Joss was standing on the Ridge, scanning for the next pack, when his vision shifted. Not blurred. Sharpened. Like a lens clicking into focus on a camera he didn't know he was holding.

A wolf appeared at the tree line, sixty meters away. Level 32. Standard Howling Wolf. He'd killed hundreds of them. But this time, when he focused on the wolf for two seconds, something happened.

A translucent golden overlay appeared around the animal. Faint, almost invisible unless he was looking for it. Within the overlay, text materialized -- not system-blue, but golden, warm, the same color as the Spirit Medicine warmth in his chest.

**[Howling Wolf — Level 32]**

**[Loot Table:]**

**- Howling Wolf Pelt (Legendary) — 120,000 gold**

**- Wolf Fang x2 (Rare) — 35,000 gold each**

**- Alpha Bone (Uncommon) — 8,000 gold**

**- Wolf Heart (Legendary) — 180,000 gold**

**- Predator's Mark Skill Book (Rare) — 650,000 gold**

**- Pack Coordination Manual (Rare) — 400,000 gold**

**- Spirit Medicine Fragment x3 — N/A**

The full loot table. Before the kill. Displayed in real-time.

Joss stared at the overlay for ten seconds. The wolf noticed him and howled, calling its pack. The overlay flickered and held.

He killed the wolf. The loot window matched the overlay exactly. Every item, every quantity, every value. The golden preview had been perfectly accurate.

He found another wolf. Focused for two seconds. The overlay appeared again, listing the full loot table with market values and quantities. A different wolf, different items -- Fang of the Pack weapon drop (legendary, 4 million gold), Moon Crystal (rare), Alpha Essence (legendary). He could see the entire value of the kill before committing to the fight.

Loot Sight.

The ability hadn't come with a system notification. No blue window, no skill tree update, no announcement. It had simply appeared, an organic extension of Infinite Harvest that let him evaluate targets by their economic value before engaging.

He spent an hour testing its limits. Range: approximately thirty meters. Focus time: two seconds of uninterrupted attention. Duration: the overlay persisted for about ten seconds after he broke focus. Limitations: he couldn't see the tables of targets more than twenty levels above him (he tried on a distant figure that registered as "Level 52 -- ?" and got nothing). It didn't work on players. And it couldn't penetrate sealed containers -- a locked chest he found in a cave showed "Contents: Unknown."

But within those limits, it changed how he hunted. He could scan a zone before entering, identify the highest-value targets, and prioritize kills for maximum return. It turned hunting from a volume game into a precision game.

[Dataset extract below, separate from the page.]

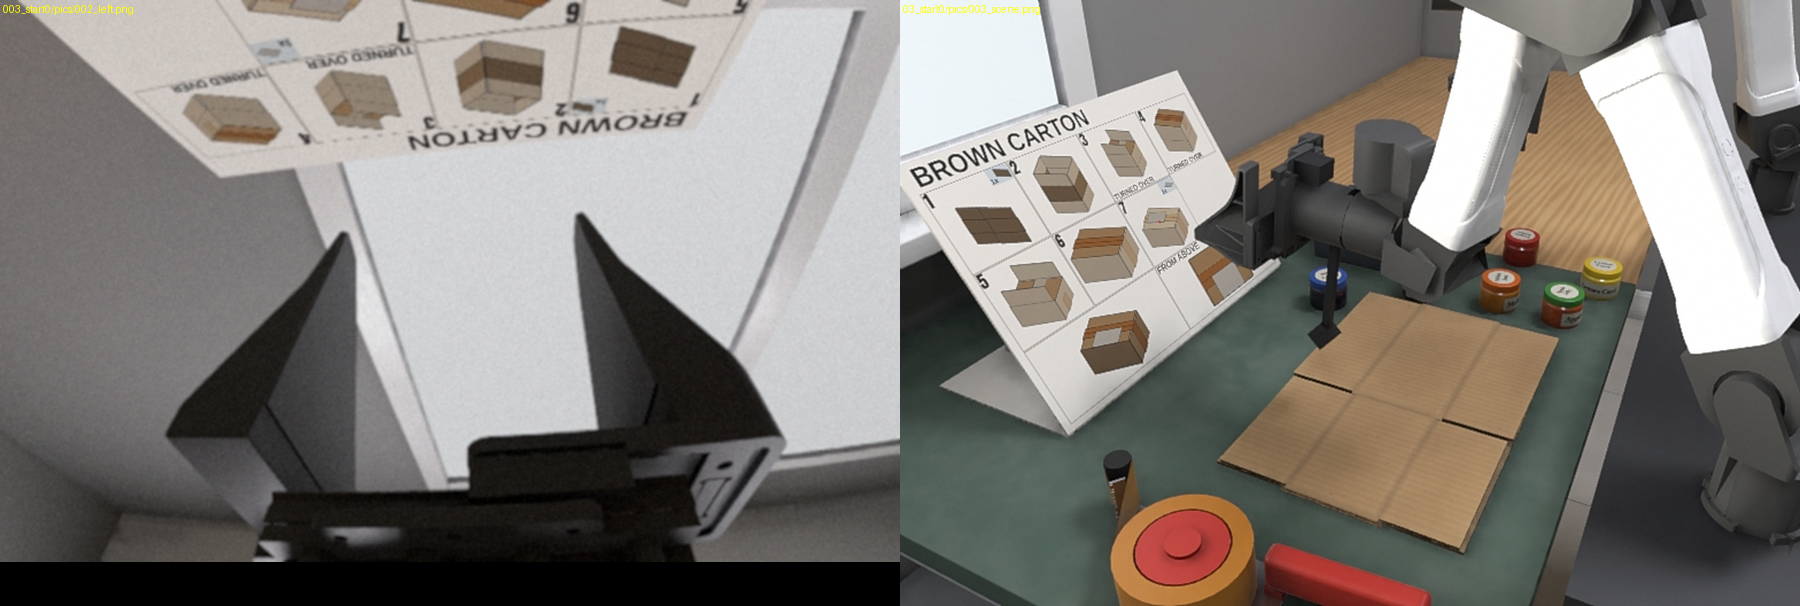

The first thing he did with Loot Sight was scan every wolf on the Ridge. Within minutes, he'd identified three alpha wolves with loot tables worth over 5 million gold each. He killed them first. Then he scanned the mid-value targets -- level 30-32 wolves with legendary material drops. Then the common wolves for volume.

His hourly gold-value-per-kill jumped by 40%.

The second thing he did was look at himself.

He focused on his own hand. Two seconds. Nothing. The overlay didn't appear. He tried his sword, his armor, his ring. Nothing. Loot Sight didn't work on items he'd already claimed or on players.

Then he focused on a thin spot.

The area near the Ridge's summit, where he'd sensed dimensional instability two days ago. He looked at it. Focused. Two seconds.

The golden overlay appeared, but different. Not a loot table. A shimmering map, like looking at a body of water from above and seeing the currents underneath. Lines of force, flowing through the thin spot, pulsing with the same rhythm as the Spirit Medicine warmth in his chest.

No labels. No market values. Just the raw visual of something existing beneath the game's surface. The pre-Merge layer, visible to him through a talent the system never intended to create.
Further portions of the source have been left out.